The tycoon’s wandering eye allegedly prolonged to young women working on the Bill and Melinda Gates Foundation.
In accordance with Das, Gates “flirted with a number of the interns on the Gates Foundation, putting them within the uncomfortable position of getting to take into consideration their profession prospects while not wanting to be hit on by the boss.”
“In a single instance a colleague chastised one person for sending a 22-year-old intern to Gates’ office by herself, saying: ‘She’s too young and too pretty’,” Das wrote within the book.
Gates’ overtures to women were considered “clumsy quite than predatory,” individuals who witnessed them firsthand told Das.
One former Microsoft executive said Gates didn’t “prey on” women or ask for sexual favors in exchange for advancing their skilled prospects.

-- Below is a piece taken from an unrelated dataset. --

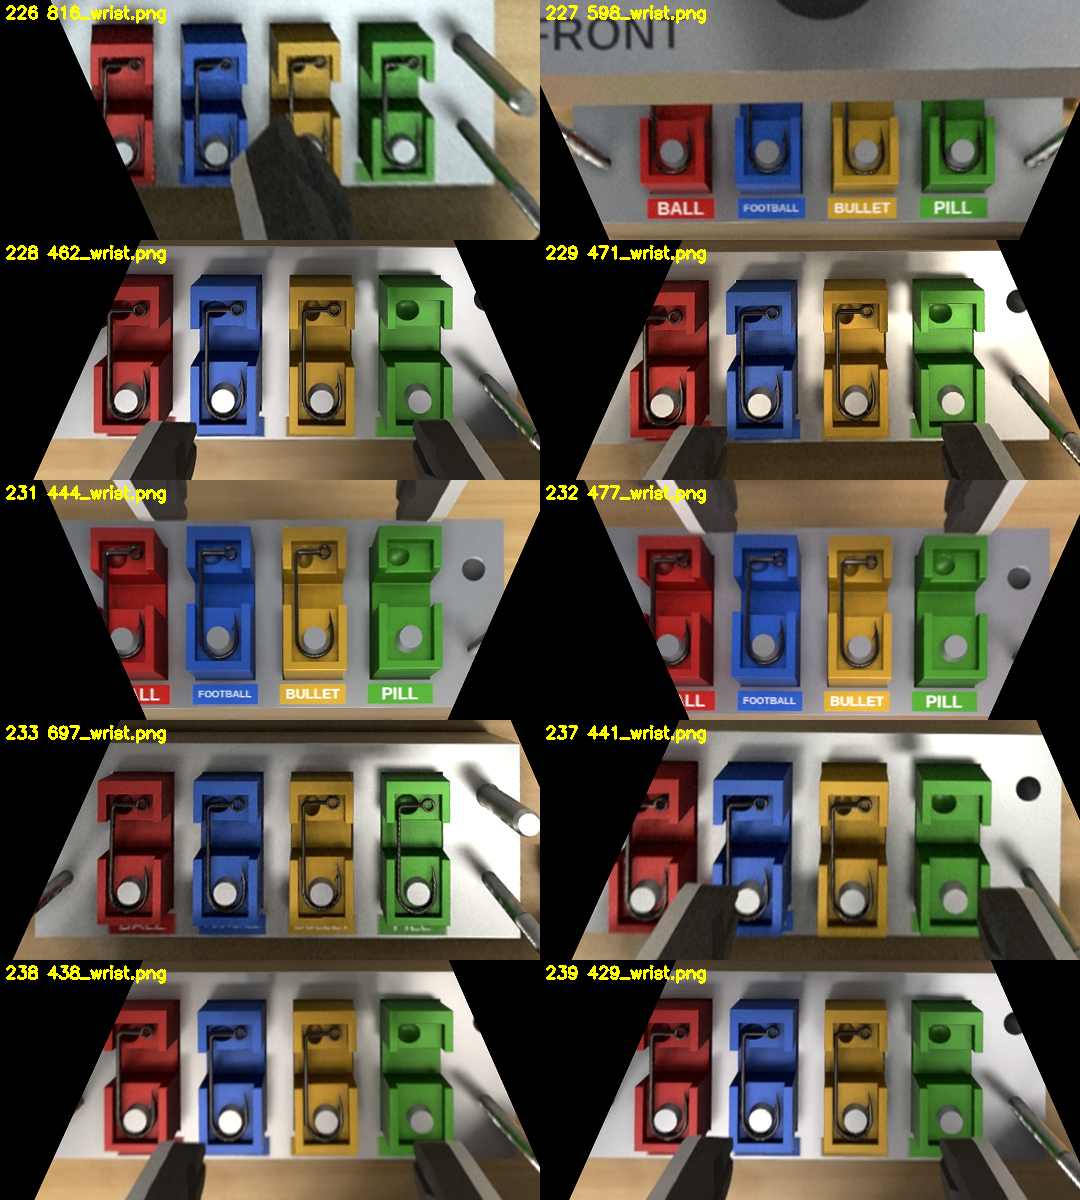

“He’s not Harvey Weinstein…I do know of no real situation by which anyone got anything for sleeping with Bill,” the previous executive told Das.
Gates, 68, showed a “certain naivete in his interactions with women, mistaking engaged conversation for mutual interest,” the exec added.
The ultimate straw for French Gates was her husband’s alleged friendship with convicted pedophile Jeffrey Epstein, who met Bill Gates quite a few times after the disgraced financier pleaded guilty to procuring sex with a minor.
The couple divorced in 2021 and French Gates bolted the inspiration earlier this yr to launch her own philanthropic company.
The Post reached out to French Gates through her Pivotal Ventures for comment.
A spokesperson for Bill Gates blasted Das and her book.
“Relying almost exclusively on second- and third-hand hearsay and anonymous sources, the book includes highly sensationalized allegations and outright falsehoods that ignore the actual documented facts our office provided to the writer on quite a few occasions,” the rep from Gates’ office said in a press release provided to The Post.
“Mr. Gates has previously stated his deep regret for ever meeting with Epstein, who he met with for discussions regarding philanthropy only.”